Но это не совсем так. Или даже совсем не так.
Историю в те времена учили все. Более того: все учителя объясняли им, что знать ее нужно для того, чтобы избежать сделанных ранее ошибок. Король, министры, аристократы 1780-х годов были людьми образованными, знали уроки истории, и думали, что сумеют ими воспользоваться – по крайней мере, будут о них помнить.
Увы! Те, кто пытался избежать ошибок истории, как правило, оказывались в положении дурака, которого побили за то, что он рыдал на свадьбе. Он, как известно, решил, что «в следующий раз будет умнее», и, попав на похороны, пустился в пляс…
Вернейший способ сделать новую ошибку – это сказать себе, что «в следующий раз я поступлю так, как мне подсказывает урок истории».
Об одном негативном результате знания истории сказано выше: все слишком твердо знали, что режим очень прочен, свергнуть его явно невозможно, а потому его можно расшатывать.

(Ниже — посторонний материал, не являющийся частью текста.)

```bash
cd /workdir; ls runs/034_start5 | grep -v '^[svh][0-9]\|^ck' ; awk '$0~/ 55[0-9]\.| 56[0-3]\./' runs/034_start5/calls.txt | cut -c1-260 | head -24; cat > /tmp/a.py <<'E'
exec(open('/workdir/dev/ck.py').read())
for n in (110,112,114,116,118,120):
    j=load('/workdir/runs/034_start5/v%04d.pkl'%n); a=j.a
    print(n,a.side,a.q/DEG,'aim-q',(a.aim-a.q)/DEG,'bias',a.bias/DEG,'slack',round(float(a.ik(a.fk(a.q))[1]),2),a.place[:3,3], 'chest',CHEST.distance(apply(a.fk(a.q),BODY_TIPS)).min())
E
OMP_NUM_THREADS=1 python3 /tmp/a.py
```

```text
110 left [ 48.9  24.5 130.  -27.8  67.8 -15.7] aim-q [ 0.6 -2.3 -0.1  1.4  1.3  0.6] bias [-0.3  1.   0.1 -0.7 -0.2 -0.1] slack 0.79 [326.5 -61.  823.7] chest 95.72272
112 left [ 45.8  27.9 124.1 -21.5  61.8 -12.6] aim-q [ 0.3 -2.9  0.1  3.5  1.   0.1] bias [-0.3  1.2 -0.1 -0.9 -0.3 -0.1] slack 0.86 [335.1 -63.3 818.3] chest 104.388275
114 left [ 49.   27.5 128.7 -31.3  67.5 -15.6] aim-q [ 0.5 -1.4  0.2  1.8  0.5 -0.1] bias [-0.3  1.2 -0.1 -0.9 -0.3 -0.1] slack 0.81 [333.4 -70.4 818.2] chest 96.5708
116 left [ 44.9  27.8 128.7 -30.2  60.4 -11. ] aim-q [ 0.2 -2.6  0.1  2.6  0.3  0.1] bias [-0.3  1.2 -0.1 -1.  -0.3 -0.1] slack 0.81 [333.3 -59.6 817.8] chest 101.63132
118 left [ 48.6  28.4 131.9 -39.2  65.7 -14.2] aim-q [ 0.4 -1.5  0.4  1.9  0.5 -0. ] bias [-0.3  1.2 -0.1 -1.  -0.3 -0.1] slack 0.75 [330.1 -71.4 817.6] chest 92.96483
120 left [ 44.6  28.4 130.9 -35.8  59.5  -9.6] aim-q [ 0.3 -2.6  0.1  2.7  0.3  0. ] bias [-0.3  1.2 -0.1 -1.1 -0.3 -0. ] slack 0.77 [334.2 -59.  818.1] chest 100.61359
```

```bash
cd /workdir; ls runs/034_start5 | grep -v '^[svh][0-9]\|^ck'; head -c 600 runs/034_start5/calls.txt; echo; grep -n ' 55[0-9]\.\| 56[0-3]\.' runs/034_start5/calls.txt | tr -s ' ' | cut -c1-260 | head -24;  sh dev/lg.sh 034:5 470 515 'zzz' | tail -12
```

И не боялись? Немножко боялись. Но…
Но, думали современники, если какая-то опасность для трона и есть, то она конечно же исходит от аристократов. Так всегда было во французской истории.
Король, королева, министры – все хорошо знали, что опасность для трона всегда исходила от аристократии. Будь то Фронда (150 лет назад), или Лига общественного блага, которая в XV веке едва не сбросила с трона Людовика XI, или – если уж забираться в глубь истории – VIII век, когда династия «палатных мэров» забрала всю власть и в конце концов отстранила от престола законную династию Меровингов. Во всех случаях народ либо был пассивен, либо играл роль послушного орудия в руках знати.
Соответственно, почти до самого конца боялись не народа, а аристократии. Почти до самого конца королева была уверена: настоящая оппозиция исходит от знати, а все прочие – это «подкупленные канальи, которых всегда можно перекупить». Даже когда народ прямо выступил на историческую сцену – при взятии Бастилии, во время «похода женщин» в октябре 1789 года – все равно королева, да и король были уверены: это все золото герцога Орлеанского, это все интриги Лафайета. «Он хочет стать мэром Парижа для того, чтобы стать потом палатным мэром», – говорила Мария Антуанетта – и своими интригами добилась того, что вместо маркиза Лафайета мэром стал жирондист, намного более радикальный Петион.
«Наш добрый народ…»
Мышлаевский. Ты Достоевского читал когда-нибудь?
Алексей. И сейчас, только что. Вон «Бесы» лежат. И очень люблю.
Николка. Выдающийся писатель земли русской.
Мышлаевский. Вот-вот. Я бы с удовольствием повесил этого выдающегося писателя земли.
Алексей. За что так строго, смею спросить?
Мышлаевский. За это – за самое. За народ-богоносец. За сеятеля, хранителя, землепашца и… впрочем, это Апухтин сказал.
Алексей. Это Некрасов сказал. Побойся Бога.
М. Булгаков. Дни Турбиных, первая редакцияПредставление о том, что во всем виновны аристократы, держалось долго. Но еще дольше держалось сентиментальное представление о «доброте народа». Еще в 1793 году на суде один из жирондистов, Ласурс, сказал: «Я умираю в день, когда народ потерял рассудок, вы погибнете в тот день, когда рассудок к нему вернется».
Я назвал это представление сентиментальным не случайно. Именно к концу XVIII века стиль рококо сменился сентиментализмом, вся Франция зачитывалась Руссо. Королева завела себе ферму, на которой она чуть ли не самолично доила корову, как простая пастушка.
Позже, у русских народников, та же любовь к народу и комплекс вины перед ним приняли почти истерические формы, вроде «пусть нас секут – мужиков секли же!». Это-то чувство вины, в конечном счете, и не позволило интеллигенции противостоять ужасам революции. Во Франции любовь к народу не принимала столь «острых» форм, но и во Франции вся знать в большей или меньшей степени верила в то, что народ страдает (это была совершенная правда), что его надо освободить от страданий и что как только это будет сделано – добрый народ еще больше полюбит короля, королеву и вообще всех своих благодетелей.